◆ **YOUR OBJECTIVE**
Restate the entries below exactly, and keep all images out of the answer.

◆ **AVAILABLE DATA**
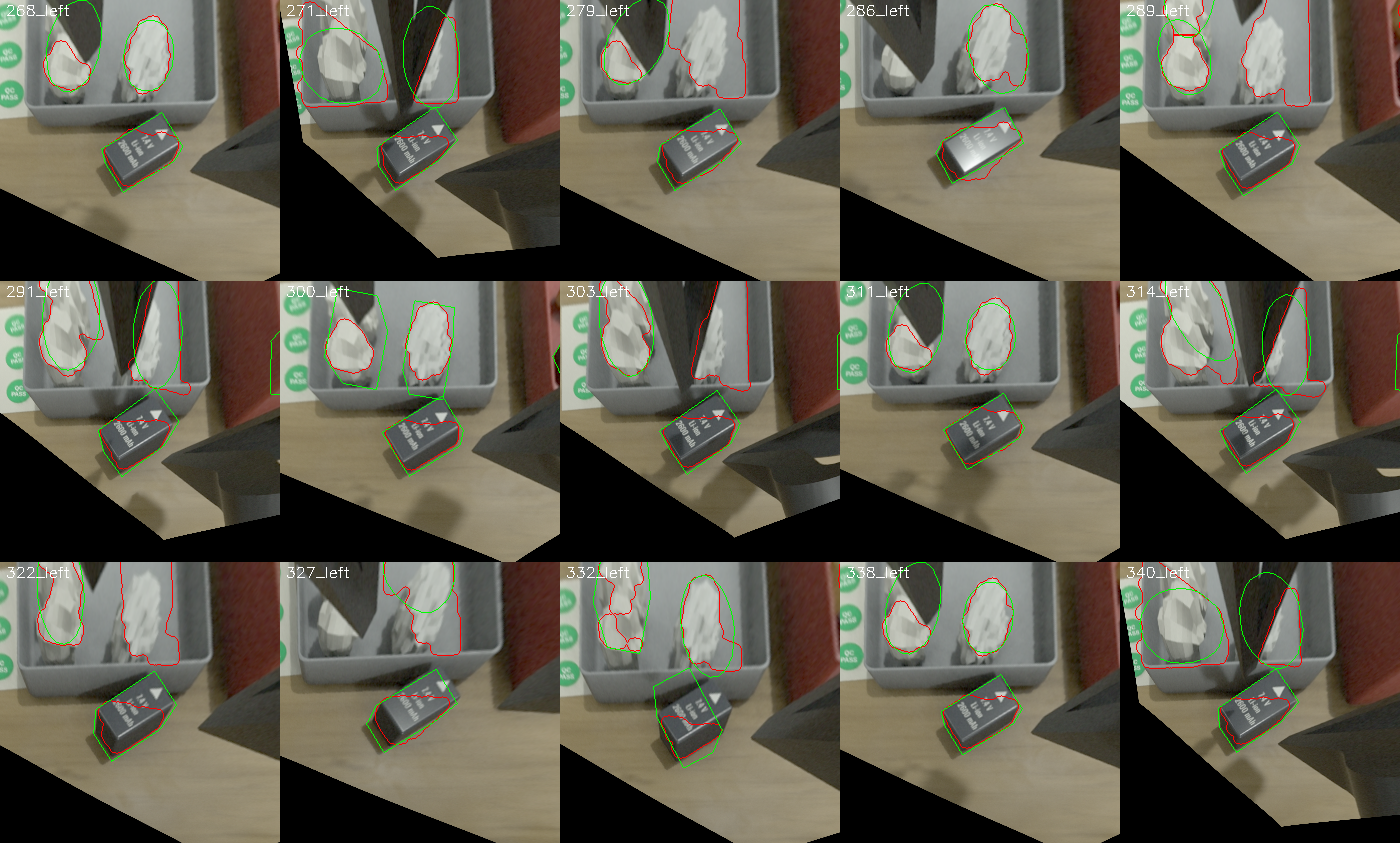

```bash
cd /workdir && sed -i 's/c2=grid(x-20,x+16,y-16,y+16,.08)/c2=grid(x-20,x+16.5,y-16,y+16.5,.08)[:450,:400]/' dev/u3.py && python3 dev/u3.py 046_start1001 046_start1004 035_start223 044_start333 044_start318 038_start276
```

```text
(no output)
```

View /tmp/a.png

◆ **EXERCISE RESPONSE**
```bash
cd /workdir && sed -i 's/c2=grid(x-20,x+16,y-16,y+16,.08)/c2=grid(x-20,x+16.5,y-16,y+16.5,.08)[:450,:400]/' dev/u3.py && python3 dev/u3.py 046_start1001 046_start1004 035_start223 044_start333 044_start318 038_start276
```

```text
(no output)
```

View /tmp/a.png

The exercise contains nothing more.